Bad behaviour on SA's roads
2004-11-30 10:16
I've had to stop driving in the fast lane on the highway. I started to have genuine concerns that I was going to get myself killed.
The behaviour that was hurtling me towards an early, silk-trimmed coffin was my tendency to get drawn into the grimly aggressive dicing game that the other drivers play.
I'm not adopting a holier-than-thou, "it wuzzen me" stance on the matter - I've been right there with the worst of them; thin lipped, tense jawed, on the tail of the person in front of me, refusing to look left or right for fear of making eye contact with any people who might be expecting some basic human consideration from me.
I'm generally a fairly moderate person. I have a continental temper, but for the most part, I try to spend my days being courteous and generous to my fellow man.
This attitude of selfishness does not come naturally to me - so where did it spring from? Allow me to paint for you the few scenarios that exemplify life on the South African roads. See if you recognise them.
Onramp mania
You're queuing in traffic, waiting to turn right onto a highway onramp. You've been there some time, it being rush hour. When you've finally made your way to the front, as you are about to execute your turn, a minibus taxi blunders across your path from the middle, going-straight lane.
You have to slam on brakes, because if you don't, you will drive into him. He doesn't have insurance, so your chances of coming out well from that accident are slim.
The cold hard shoulder
Once you're on the highway, you try to merge with traffic. Aside from the people who pretend not to see you so that they don't have to let you in, you're also beleaguered from behind by taxis flying along in the emergency lane, who don't see any reason to try and merge - especially since no one wants them to anyway.
The invisible minibus
Our Metro police are very visible. Their orange striped cars decorate our highways and create a very definite police presence. And this does have the very real benefit of slowing the traffic.
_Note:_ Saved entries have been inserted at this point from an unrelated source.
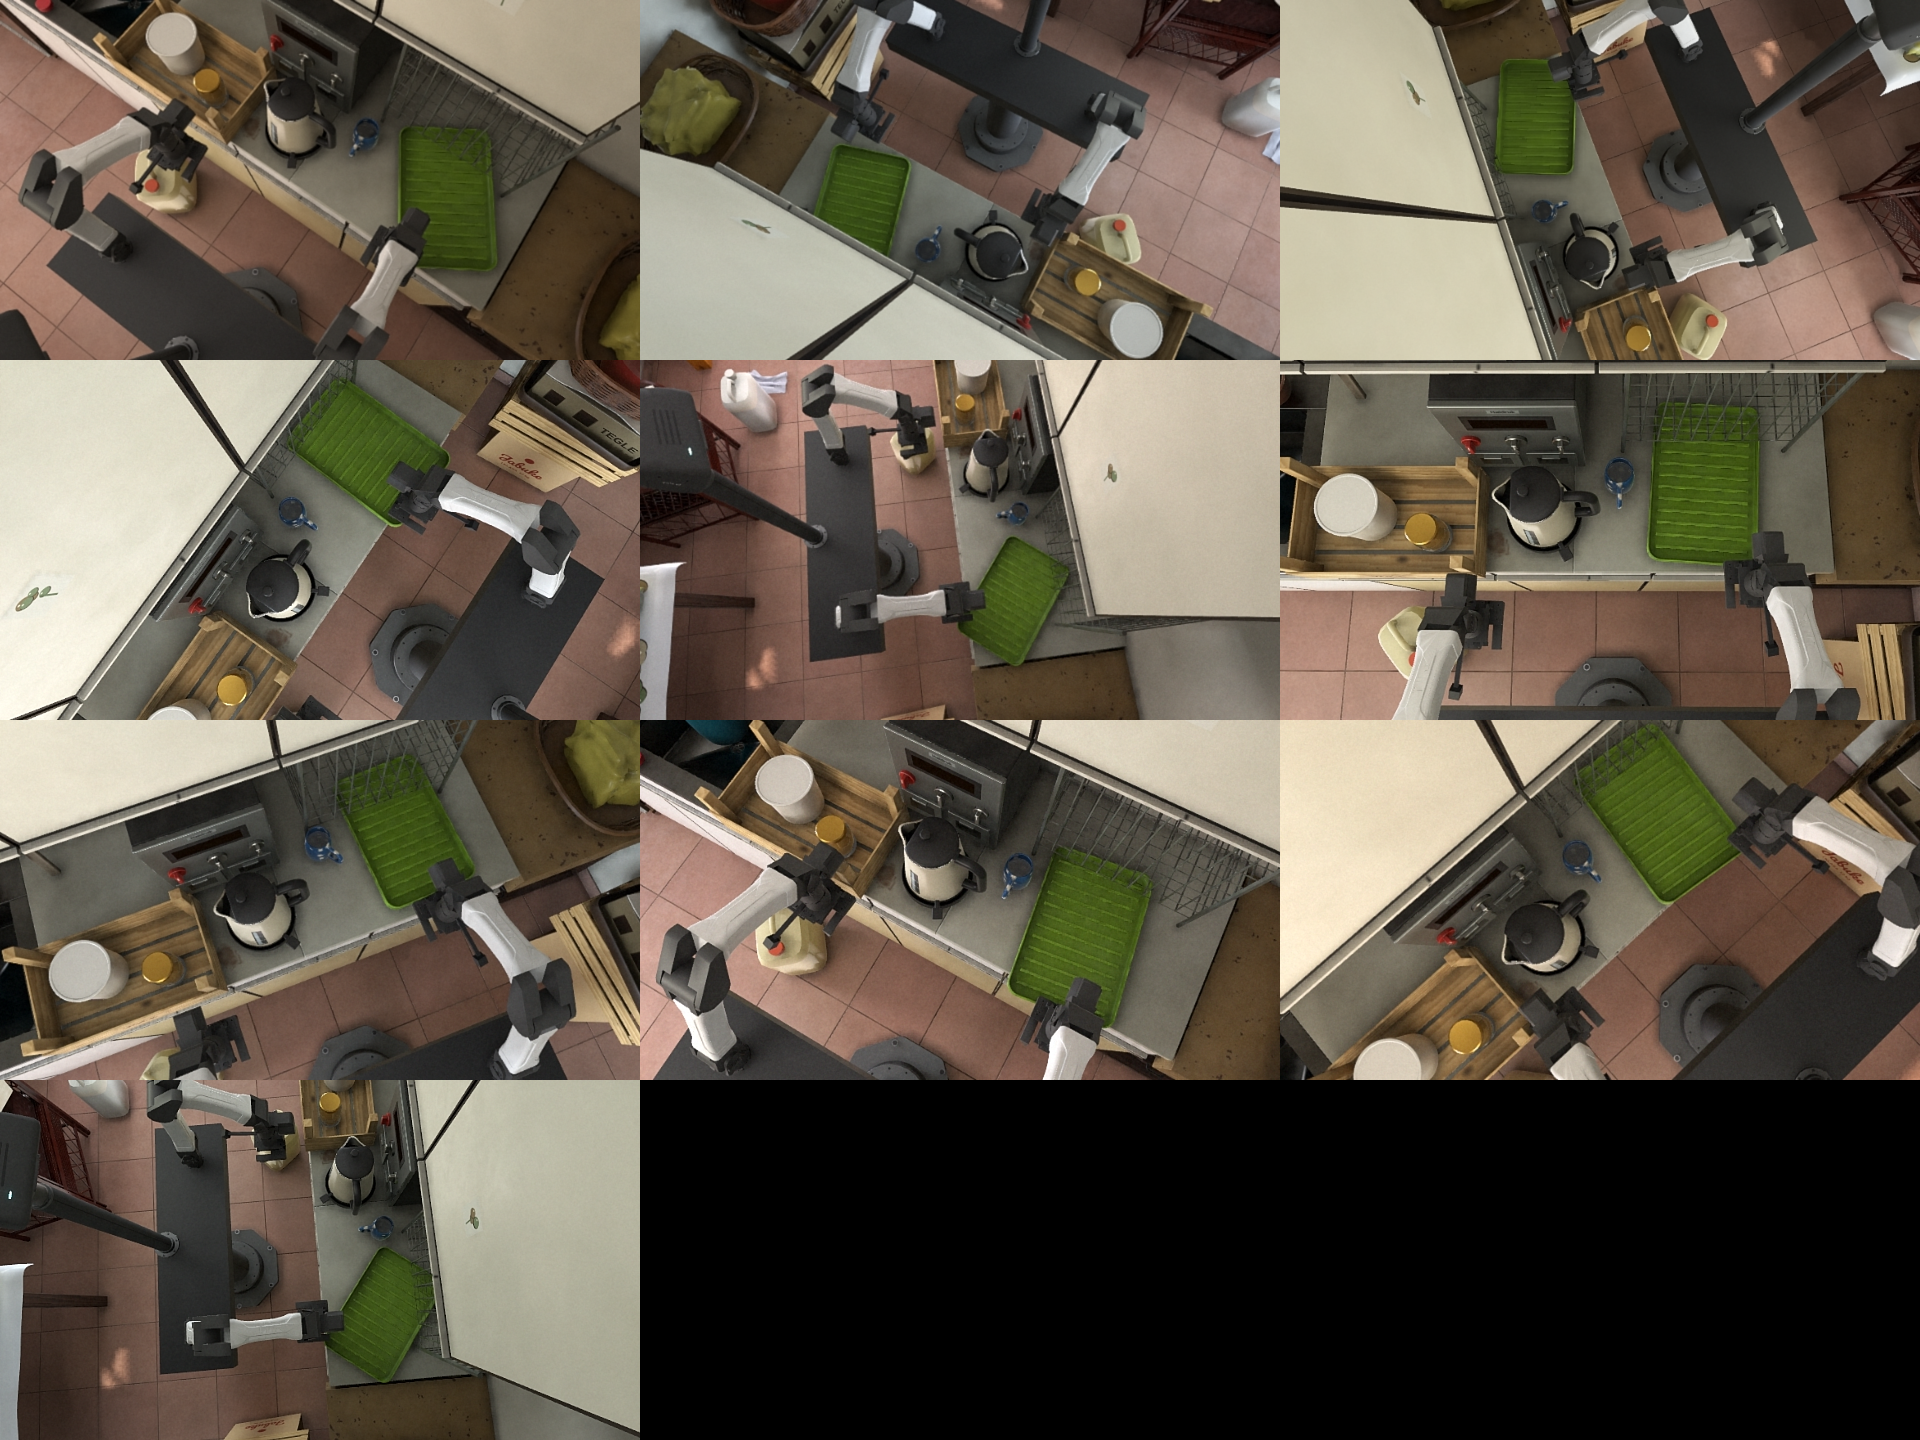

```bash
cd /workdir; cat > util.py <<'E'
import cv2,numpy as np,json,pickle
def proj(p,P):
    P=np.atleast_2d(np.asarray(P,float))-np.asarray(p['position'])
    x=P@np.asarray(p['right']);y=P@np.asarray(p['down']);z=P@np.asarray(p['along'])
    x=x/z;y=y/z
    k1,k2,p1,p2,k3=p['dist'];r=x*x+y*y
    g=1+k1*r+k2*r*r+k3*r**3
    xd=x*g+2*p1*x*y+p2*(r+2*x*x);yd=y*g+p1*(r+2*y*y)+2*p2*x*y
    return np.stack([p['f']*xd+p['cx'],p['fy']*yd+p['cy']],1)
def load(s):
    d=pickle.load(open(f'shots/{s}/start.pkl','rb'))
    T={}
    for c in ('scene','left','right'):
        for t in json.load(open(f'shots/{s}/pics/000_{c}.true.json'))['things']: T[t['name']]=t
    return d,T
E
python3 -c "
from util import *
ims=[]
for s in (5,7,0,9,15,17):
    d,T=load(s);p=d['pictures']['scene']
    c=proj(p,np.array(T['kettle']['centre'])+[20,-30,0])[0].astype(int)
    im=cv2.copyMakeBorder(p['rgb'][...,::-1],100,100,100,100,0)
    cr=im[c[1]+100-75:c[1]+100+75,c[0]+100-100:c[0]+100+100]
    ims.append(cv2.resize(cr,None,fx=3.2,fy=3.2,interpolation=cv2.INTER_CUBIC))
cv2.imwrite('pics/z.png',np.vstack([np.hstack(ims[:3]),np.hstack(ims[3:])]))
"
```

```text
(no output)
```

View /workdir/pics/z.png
In rush hour. From 40 kilometres an hour down to 20.
People's guilty complexes, probably because they consistently do behave so horribly, encourages them to slam on brakes at the mere sight of a Metro car, even if they were well below the speed limit to start with.
On top of this, the minibus taxis, in fear of persecution, all execute rapid lane changes to the fast lane, from which the police car will be least able to pull them over. You can almost see their drivers wishing themselves invisible. The result is mayhem. The busy highway is congested for kilometres.
Living in the fast lane
There are a couple of behaviours that driving in the fast lane brings to the fore in even the most temperate of citizens.
There's the person who drives at 90, in the fast lane, with no one in front of her.
This turns you into the light-flashing, sit-on-her tail, aggressor.
When you finally accept that she believes that the fast lane is hers to do with what she will, you change back into the adjacent lane to overtake on her left (a no-no if you've read the signs) and what does she do? She speeds up.
She uses all the horsepower that her luxury car affords her to speed up for just long enough to ensure that you are stuck behind some truck or bus in the middle lane, and have to once again pull out behind her and stick to her chosen speed of 90.
He came from behind
The antagonism that you feel when faced with this woman's actions has nothing on what you feel when someone comes at you from behind.
You're driving at just over the speed limit in the fast lane, but this is obviously not good enough for the person behind you.
Instead of giving you a bit of space to move over, he sits on your tail, flashing his lights, swerving from side to side and only just avoiding slamming into you.
You put your indicator on to show your intention of getting out of his way, but he doesn't slow down, meaning that you have to maintain a speed too high to allow you to merge with the much slower lane on your left.
The lights, the lights
In congested traffic, only a couple of cars can get across the intersection in one change of a traffic light. The desperation not to be left behind sees drivers bolting into the intersection as the lights turn to orange, leaving them stranded there, since the traffic in front of them isn't moving forward.
This means that the perpendicular traffic can't move forward either, until the next orange light, and the frustration all round continues to propagate this ridiculous cycle.
If any of the above has struck you as typical behaviour, of which you have been either the executor or the victim (but probably both, in your time), then you are, as I am, a fine example of what causes the ludicrous and unacceptable death toll on our roads.
This isn't an international problem. In China the Zen-like meanderings of drivers on roads far more congested than our own bear testimony to a commitment to the greater good.
There is havoc on the roads in places like Egypt, where every driver hangs out of the window of their car swearing loudly and colourfully at the other drivers, and yet, somehow, in the midst of all of this, good nature prevails, and everyone gets to their destination unscathed.
So, I have decided to fight a battle of one against the scourge of aggression on South African roads. I don't drive in the fast lane - that's only for overtaking in exceptional circumstances.
I take a deep breath when taxis swerve in front of me and I wish them well on their way to their destination. I stop on orange to allow the waiting traffic to turn. I try to be aware of people to my left and right, and slow down to allow them to merge with a smile.
Now, if I can only suppress the urge to smack the daylights out of drivers who take advantage of my new Zen approach to driving without so much as a meagre smile, or raised hand of acknowledgement.
Serena de Souza thanks the stars she can't afford a BMW.